Writing great software is 99% reading documentation.
I've previously written about the stages of software development. They are the hack, refactor and integrate stages. The reason the first stack is called 'hack' is because it's usually a representation of a hurriedly put-together product - something you've hacked, as though you really don't know what you're doing. Your goal is to test a proof-of-concept, see that it works, in as sketchy a manner as possible. You don't want to waste time with details such as documentation, clean user interfaces and other irrelevancies (though you must integrate tests right from the beginning - more on that later). You want to receive the satisfaction of completion before you can now think things through properly.
But once you are done with hacking you want to go back to the drawing boad and begin the process of refactoring. Refactoring is the answer to the question "what is the simplest model that is underlying my current feature scope?". One of the best ways to answer this question effectively is to read. Widely.
There will always be craftspeople better than yourself. You will never write software 100% from scratch - there's no such thing (and even if there is it's probably a vanity project, anyway). However, in order to move fast - and you do need to move fast - you need great documentation. If I were to rate the usefulness of a software tool (language, API etc.) perhaps the most important factor is the documentation. Good documentation is a clear testament that the authors of the underlying software have spent considerable time thinking about the models. In our software stages lingo they have heavily refactored and integrated their code.
Personally, I find the Django documentation to be some of the best written documentation out there. It has a lot of things going for it.
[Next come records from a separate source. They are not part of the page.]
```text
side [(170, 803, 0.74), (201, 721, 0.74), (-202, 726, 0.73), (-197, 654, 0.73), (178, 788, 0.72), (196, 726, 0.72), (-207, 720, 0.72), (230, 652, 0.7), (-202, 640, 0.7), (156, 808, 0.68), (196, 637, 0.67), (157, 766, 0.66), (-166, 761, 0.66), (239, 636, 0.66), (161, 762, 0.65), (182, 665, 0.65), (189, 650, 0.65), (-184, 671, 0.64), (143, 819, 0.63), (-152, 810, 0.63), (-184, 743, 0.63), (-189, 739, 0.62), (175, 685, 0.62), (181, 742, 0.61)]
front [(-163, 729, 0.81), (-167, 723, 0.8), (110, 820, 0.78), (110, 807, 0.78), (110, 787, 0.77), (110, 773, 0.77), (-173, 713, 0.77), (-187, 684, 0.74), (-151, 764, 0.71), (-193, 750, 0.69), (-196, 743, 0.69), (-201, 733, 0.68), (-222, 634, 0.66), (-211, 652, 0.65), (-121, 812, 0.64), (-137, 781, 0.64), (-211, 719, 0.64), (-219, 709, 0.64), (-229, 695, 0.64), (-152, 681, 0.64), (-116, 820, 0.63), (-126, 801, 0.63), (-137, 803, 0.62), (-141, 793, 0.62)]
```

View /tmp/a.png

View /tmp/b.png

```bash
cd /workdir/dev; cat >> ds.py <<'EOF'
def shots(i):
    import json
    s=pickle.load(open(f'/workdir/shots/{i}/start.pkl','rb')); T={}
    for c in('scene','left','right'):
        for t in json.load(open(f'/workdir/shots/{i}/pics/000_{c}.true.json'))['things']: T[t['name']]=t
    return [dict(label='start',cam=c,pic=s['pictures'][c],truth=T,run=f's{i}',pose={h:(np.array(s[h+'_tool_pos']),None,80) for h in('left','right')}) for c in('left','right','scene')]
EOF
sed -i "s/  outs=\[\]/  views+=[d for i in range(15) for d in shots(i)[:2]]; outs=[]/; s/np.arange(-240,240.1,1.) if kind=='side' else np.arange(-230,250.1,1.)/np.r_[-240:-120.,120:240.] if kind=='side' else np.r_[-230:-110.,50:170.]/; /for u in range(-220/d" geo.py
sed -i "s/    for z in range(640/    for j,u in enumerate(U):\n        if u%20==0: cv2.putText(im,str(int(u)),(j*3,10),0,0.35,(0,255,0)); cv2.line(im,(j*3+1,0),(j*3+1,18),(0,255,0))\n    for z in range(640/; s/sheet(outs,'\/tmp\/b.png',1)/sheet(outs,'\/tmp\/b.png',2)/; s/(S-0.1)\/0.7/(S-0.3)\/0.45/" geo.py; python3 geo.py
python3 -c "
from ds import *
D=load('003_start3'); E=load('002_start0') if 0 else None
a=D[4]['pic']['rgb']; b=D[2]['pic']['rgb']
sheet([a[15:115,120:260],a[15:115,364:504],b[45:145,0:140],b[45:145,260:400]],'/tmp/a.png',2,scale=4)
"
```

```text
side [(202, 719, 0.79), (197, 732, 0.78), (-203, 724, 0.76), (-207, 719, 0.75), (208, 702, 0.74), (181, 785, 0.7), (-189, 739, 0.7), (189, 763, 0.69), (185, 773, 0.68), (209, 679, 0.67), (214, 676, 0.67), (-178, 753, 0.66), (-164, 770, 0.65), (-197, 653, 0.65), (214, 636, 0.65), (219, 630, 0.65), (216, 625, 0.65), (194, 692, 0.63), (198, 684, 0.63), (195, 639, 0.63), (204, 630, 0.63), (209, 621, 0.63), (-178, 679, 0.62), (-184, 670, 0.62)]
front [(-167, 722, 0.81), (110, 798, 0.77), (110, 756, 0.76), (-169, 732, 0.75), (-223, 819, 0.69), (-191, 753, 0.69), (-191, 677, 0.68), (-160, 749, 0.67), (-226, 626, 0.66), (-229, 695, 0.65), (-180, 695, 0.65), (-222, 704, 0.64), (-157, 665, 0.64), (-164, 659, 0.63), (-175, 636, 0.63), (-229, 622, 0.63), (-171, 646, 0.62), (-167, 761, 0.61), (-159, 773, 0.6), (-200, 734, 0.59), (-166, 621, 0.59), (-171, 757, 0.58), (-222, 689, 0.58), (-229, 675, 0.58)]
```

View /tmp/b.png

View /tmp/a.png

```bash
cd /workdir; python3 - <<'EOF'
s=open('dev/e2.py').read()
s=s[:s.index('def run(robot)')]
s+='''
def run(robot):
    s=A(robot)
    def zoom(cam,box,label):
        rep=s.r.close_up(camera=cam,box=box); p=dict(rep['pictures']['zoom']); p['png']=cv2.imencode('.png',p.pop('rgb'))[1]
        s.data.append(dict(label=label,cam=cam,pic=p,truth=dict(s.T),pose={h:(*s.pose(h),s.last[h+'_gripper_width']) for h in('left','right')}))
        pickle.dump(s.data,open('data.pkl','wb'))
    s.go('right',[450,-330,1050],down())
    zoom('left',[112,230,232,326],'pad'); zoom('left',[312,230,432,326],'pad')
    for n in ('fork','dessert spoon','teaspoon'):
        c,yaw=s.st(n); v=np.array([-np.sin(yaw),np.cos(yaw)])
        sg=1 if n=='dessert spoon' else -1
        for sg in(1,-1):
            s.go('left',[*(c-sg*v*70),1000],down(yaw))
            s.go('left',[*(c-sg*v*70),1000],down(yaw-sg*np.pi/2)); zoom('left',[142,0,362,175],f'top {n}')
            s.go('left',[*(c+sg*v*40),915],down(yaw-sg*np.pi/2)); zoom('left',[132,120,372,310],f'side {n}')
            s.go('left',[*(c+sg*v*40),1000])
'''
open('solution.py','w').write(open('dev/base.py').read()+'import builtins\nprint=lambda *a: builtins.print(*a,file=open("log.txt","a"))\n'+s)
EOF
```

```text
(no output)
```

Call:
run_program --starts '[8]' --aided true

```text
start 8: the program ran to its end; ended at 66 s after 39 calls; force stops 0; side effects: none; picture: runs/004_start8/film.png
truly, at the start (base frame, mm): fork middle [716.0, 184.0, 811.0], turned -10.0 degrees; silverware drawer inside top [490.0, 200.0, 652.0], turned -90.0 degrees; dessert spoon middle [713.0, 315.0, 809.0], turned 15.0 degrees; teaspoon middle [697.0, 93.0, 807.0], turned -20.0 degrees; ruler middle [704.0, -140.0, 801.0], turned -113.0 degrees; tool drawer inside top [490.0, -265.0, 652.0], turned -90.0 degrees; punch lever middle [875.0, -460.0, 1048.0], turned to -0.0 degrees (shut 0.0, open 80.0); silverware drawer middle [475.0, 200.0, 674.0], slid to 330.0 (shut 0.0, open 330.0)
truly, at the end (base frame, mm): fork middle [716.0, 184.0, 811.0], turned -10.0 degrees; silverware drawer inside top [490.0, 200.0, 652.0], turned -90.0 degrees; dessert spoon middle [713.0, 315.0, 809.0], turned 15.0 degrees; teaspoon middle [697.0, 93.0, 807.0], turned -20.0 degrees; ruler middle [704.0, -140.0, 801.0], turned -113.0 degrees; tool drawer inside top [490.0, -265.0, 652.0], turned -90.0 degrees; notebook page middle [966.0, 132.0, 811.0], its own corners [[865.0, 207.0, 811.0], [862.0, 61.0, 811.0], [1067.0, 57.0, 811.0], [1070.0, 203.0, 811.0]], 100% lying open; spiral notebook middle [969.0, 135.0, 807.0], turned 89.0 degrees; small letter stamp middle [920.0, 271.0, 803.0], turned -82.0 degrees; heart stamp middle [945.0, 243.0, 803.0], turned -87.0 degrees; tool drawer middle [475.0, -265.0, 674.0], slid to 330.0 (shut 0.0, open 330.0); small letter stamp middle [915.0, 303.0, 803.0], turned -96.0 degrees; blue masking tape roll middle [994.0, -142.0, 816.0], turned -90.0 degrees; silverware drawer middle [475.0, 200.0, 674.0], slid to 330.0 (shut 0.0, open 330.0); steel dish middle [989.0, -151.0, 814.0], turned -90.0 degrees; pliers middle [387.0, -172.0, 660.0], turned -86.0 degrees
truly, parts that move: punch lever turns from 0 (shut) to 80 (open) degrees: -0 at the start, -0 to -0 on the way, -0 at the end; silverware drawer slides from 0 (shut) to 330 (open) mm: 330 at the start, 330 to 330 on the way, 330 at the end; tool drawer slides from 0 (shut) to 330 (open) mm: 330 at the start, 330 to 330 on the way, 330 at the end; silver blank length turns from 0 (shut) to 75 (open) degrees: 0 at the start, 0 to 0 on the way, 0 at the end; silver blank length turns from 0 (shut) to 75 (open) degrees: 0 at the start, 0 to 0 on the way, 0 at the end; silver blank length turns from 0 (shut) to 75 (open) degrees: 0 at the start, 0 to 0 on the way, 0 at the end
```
I also find the official Python documentation extremely helpful. I typically dispense with free hours poring over modules that I have little familiarity with. For example, recently I've been heavily studying the section on concurrent structures and network and interprocess communication. Such binges leave me with an image of growing clarity on the true essense of computing.
One graphic way in which I think about reading related to writing software is using a marriage metaphor. I like to think that you need to be married to the documenation. You should always have an open tab in your browser to the documentation. You should memorise links to your documentation by heart. (To the point that you learn that you can successfully open Python standard library pages without adding the '.html' extension - I bet you didn't know that! Did you also know that docs.python.org doesn't use cookies and it thus avoids the need to be GDPR compliant?) These documenation details need to be on your fingertips otherwise you'll succumb to the sullied alternative.
Be warned. Doing what I'm about to describe (and I know you do this - because I do it too) will shorten your lifespan as a writer of software. Trust me. I tried it once in a previous life and I got so burned out that I wanted to quit.
As mentioned, during the hack stage you don't really care how pretty the code looks like. You don't have time to read any documenation. You reach for a surefire way to get to the finishing line, with a promise to get back to things later and clean things up: you practice code-by-search-engine (CxSE, pronounced coxy).
Everyone does it. No-one knows the documenation at the beginning by heart. The main culprit, of course, is the poorly-written intro, which forces you to read for your seach engine and start CxSEing. Soon enough you are on stackoveflow.com (purveyors of hacks) and not long after your hack is up and running. Given the stress it's gotten you to get to the finishing line you depart for a distraction with a promise to clean things up later. But life happens. Babies are born, viruses spread and your routine is madly disrupted. You have other emergences to respond to - perhaps fixing some other hacked code because of a ever-expanding feature scope and never enough Q2 time for a refactor and integrate step. Eventually, your CxSEy code makes its way into production and the business is purring gently until some clever soul decides to deprecate something your hack depends on. At this point the gates of hell are swung wide open.
Do this constantly and you could cause serious trouble. It's called a hack for good reason: it's dirty and should never be deployed. Never.
It's one thing insisting that great software comes from tonnes of reading but the reverse applies just as much. Want to write great software? Don't be economical with words then. Software is only as good as its documentation. Write great documenation so that those who use your software will have every chance to do the same. In a word: read, code, repeat.